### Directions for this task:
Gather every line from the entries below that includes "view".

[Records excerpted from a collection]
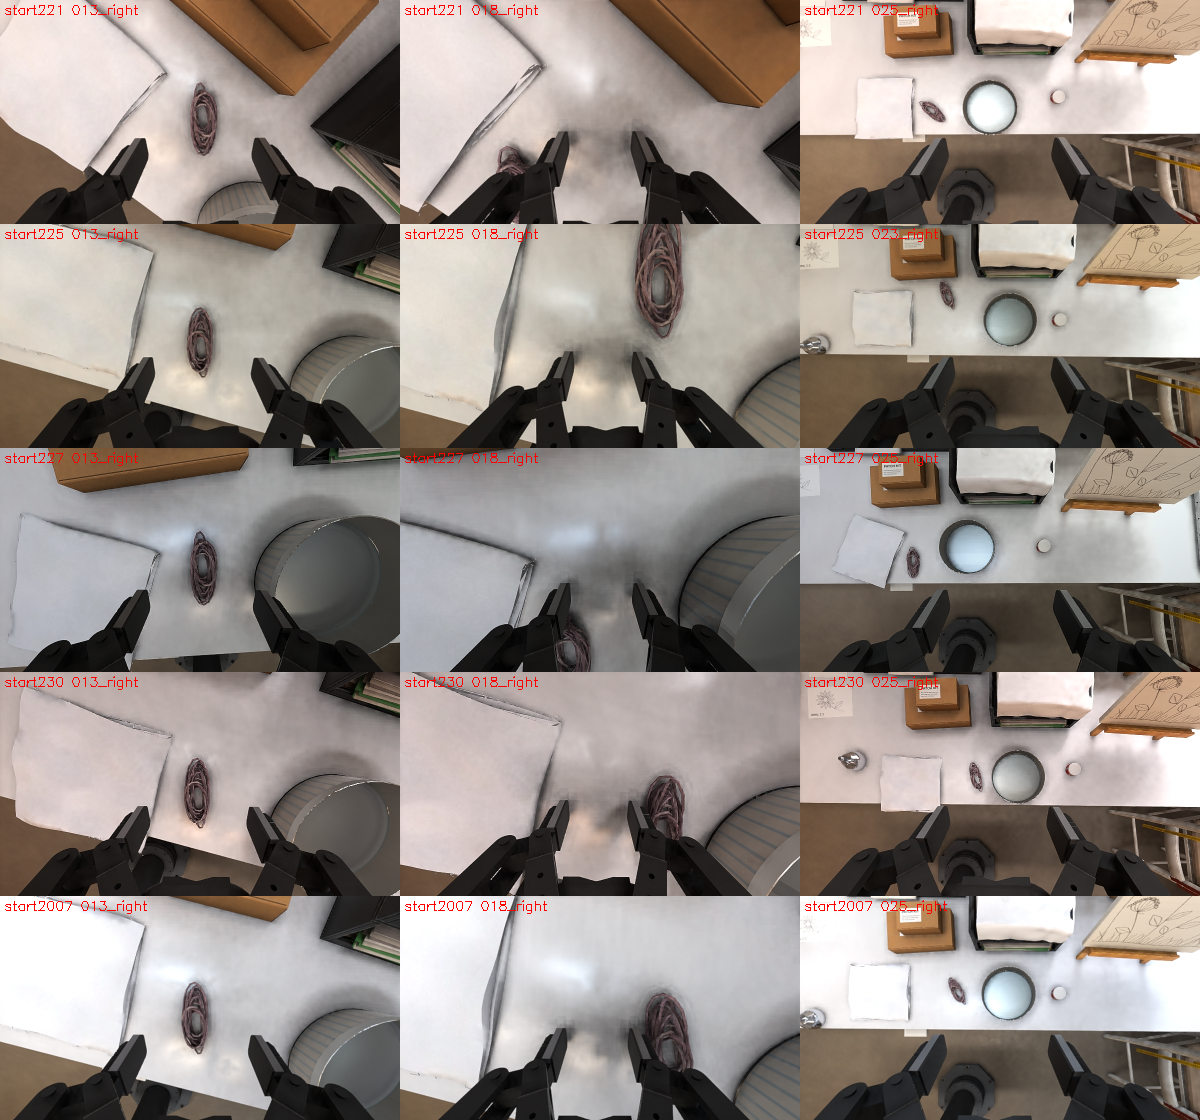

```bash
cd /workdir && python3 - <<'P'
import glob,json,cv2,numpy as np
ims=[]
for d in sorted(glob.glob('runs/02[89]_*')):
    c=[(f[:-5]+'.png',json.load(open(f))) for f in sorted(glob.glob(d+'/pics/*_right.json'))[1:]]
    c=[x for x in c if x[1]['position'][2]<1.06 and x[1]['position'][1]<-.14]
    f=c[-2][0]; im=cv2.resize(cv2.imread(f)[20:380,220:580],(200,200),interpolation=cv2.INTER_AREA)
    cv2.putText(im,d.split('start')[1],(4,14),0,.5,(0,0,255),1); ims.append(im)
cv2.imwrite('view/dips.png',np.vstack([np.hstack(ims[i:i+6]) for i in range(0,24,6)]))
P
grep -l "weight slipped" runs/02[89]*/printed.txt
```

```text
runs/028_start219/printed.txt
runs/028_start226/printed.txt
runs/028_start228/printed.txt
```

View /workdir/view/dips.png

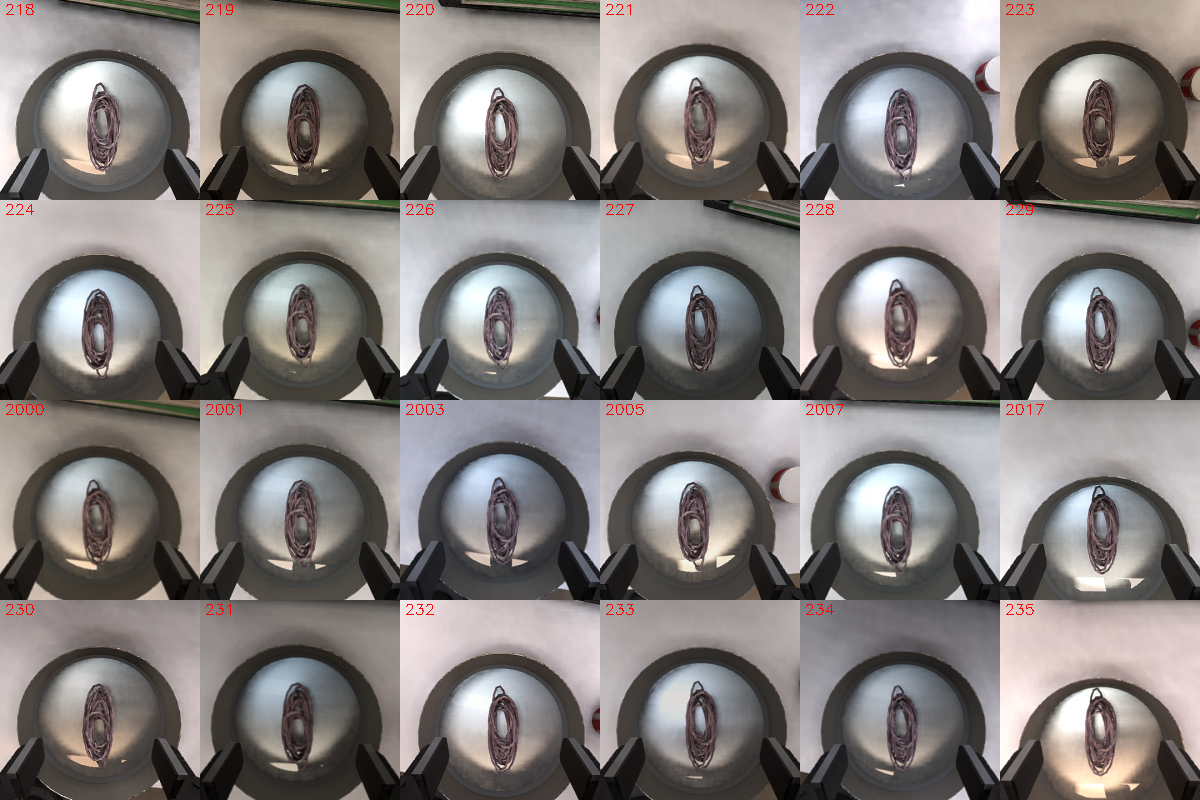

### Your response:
cv2.imwrite('view/dips.png',np.vstack([np.hstack(ims[i:i+6]) for i in range(0,24,6)]))
View /workdir/view/dips.png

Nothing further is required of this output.